Effect of CO2 dilution on thermal characteristics and chemiluminescence for CH4/O2 diffusion flame: A numerical simulation based on detailed mechanism

The effect of CO2 dilution on the reaction kinetics of chemiluminescence and the local thermodynamic properties is a critical way to deeply understand the combustion mechanism of CO2 dilution flames. In this work, numerical simulations of CO2* and C2* chemiluminescence were performed. Spatial correlations between temperature and keystone species were explored. CO2* and C2* can effectively characterize the high-temperature zone in a flame. Through calculations of thermal diffusion flux, the inhibiting effect of thermal diffusion caused by CO2 dilution was discussed.

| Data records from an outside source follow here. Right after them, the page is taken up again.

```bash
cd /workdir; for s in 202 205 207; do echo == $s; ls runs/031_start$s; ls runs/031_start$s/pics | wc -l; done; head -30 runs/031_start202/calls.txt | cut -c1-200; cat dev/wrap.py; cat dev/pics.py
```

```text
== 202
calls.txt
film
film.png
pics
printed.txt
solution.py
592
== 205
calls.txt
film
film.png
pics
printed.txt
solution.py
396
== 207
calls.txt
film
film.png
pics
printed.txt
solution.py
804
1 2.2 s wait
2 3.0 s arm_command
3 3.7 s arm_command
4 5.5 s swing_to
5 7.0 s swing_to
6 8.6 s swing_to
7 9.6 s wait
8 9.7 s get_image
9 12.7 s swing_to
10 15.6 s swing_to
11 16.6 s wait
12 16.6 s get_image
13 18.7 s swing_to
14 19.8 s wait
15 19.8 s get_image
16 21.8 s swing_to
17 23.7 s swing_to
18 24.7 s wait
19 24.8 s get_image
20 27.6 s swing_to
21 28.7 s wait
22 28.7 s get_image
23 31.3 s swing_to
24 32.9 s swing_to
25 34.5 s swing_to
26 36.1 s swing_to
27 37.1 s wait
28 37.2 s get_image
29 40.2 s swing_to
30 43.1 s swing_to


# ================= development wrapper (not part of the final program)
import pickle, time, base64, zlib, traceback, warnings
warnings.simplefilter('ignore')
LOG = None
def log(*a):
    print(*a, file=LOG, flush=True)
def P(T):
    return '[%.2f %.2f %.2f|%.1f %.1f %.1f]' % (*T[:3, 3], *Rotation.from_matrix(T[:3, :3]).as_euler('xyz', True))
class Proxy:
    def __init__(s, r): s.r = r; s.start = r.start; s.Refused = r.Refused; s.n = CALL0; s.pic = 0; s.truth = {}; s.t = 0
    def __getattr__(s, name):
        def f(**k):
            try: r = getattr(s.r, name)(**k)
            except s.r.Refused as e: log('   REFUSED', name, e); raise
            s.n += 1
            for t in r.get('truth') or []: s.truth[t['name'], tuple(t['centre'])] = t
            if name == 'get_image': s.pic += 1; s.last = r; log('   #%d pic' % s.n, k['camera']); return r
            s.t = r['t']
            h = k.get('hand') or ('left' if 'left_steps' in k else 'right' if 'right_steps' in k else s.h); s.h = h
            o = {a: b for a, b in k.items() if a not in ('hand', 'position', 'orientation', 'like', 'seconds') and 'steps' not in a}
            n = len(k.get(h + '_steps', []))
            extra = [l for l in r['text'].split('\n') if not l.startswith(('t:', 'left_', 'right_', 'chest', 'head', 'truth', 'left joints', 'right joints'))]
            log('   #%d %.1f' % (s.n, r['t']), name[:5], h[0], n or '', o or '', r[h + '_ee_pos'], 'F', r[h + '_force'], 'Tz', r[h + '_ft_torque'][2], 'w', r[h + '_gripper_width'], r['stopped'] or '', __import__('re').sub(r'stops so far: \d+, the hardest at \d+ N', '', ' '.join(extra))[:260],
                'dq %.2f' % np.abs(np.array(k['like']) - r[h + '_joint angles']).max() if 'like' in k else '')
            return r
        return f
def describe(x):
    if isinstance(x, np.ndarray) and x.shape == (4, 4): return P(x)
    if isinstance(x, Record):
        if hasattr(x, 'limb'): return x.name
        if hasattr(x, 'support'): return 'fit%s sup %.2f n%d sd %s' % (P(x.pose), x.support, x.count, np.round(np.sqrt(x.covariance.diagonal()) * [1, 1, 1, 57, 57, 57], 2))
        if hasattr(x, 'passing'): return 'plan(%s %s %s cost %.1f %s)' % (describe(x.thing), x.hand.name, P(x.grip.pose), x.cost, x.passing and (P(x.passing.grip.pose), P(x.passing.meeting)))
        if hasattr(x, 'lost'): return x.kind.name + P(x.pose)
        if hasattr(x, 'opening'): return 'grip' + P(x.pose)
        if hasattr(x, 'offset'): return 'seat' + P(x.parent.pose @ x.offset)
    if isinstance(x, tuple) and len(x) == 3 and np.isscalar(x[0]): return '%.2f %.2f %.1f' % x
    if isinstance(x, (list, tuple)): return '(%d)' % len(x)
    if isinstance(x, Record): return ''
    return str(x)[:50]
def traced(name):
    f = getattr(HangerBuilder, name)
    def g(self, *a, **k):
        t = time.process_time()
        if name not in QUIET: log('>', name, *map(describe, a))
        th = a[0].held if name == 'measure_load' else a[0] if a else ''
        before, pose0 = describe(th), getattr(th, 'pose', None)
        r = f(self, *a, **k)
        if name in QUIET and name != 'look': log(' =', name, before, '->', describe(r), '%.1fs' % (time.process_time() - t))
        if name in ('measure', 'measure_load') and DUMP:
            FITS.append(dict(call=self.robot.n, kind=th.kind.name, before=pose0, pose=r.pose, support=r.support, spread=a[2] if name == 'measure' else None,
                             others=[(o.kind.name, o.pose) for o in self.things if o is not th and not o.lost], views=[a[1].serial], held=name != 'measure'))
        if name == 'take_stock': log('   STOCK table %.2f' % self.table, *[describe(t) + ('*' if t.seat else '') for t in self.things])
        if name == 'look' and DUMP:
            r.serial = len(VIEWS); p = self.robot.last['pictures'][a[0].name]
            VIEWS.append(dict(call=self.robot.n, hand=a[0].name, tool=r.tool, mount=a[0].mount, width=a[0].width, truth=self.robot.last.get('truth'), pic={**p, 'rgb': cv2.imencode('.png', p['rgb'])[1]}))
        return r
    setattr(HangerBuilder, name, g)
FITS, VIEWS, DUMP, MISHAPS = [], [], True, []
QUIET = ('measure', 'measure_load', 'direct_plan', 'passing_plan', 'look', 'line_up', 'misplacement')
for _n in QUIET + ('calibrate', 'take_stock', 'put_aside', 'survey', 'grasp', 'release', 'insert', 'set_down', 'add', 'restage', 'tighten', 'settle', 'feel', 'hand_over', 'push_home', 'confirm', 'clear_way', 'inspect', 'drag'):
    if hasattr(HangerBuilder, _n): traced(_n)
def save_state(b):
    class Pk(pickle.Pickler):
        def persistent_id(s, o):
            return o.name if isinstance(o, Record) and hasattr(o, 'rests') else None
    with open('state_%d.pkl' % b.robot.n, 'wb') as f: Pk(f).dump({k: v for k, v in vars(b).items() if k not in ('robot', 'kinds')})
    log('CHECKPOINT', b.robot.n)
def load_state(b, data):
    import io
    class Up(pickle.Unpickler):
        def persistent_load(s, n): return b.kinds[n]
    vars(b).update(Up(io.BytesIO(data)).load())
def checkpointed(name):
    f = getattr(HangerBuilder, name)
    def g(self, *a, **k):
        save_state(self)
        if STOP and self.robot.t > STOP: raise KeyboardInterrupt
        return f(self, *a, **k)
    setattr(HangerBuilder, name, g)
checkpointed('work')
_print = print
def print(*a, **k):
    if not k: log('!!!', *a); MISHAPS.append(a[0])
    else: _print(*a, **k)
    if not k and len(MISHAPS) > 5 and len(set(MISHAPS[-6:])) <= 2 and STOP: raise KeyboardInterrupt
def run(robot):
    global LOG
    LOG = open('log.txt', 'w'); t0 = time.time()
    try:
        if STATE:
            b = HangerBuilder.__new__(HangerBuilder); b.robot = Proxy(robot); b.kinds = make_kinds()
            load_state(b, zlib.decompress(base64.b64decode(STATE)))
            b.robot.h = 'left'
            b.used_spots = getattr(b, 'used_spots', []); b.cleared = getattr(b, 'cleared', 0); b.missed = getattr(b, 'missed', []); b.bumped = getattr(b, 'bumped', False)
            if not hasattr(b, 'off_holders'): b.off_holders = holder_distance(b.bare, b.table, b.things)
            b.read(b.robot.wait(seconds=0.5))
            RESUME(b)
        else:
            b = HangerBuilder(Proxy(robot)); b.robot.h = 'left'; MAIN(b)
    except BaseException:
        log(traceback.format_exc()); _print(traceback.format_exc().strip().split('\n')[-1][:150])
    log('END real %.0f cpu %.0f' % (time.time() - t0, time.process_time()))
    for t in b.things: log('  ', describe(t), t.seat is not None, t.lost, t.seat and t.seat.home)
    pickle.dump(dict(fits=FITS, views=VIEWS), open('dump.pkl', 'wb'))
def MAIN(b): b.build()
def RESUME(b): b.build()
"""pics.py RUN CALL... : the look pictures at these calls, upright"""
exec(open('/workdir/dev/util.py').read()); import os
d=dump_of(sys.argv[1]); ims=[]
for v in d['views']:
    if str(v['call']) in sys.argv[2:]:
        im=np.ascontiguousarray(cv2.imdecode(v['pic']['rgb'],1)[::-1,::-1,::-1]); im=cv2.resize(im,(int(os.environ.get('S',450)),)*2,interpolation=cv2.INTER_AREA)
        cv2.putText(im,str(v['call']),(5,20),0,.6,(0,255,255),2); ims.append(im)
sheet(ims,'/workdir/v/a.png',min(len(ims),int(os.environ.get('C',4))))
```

CO2 dilution inhibited the thermal diffusion of the key products CH2 and O. Further analysis was conducted on the local characterization of CO2* and C2* on the distribution of heat release rate. CO2* and C2* can indicate the endothermic zone. The influencing mechanism of CO2 dilution on the formation of H, O and OH was revealed. The important roles of H and OH in the decomposition of CH4 and the formation of OH from O2 were demonstrated. The main formation pathways of CO2* and C2* reactants were revealed. O2 was mainly involved in the combustion reaction through the formation of OH. In addition, the inhibition of CO2* and C2* chemiluminescence by the chemical effect of CO2 dilution was discussed.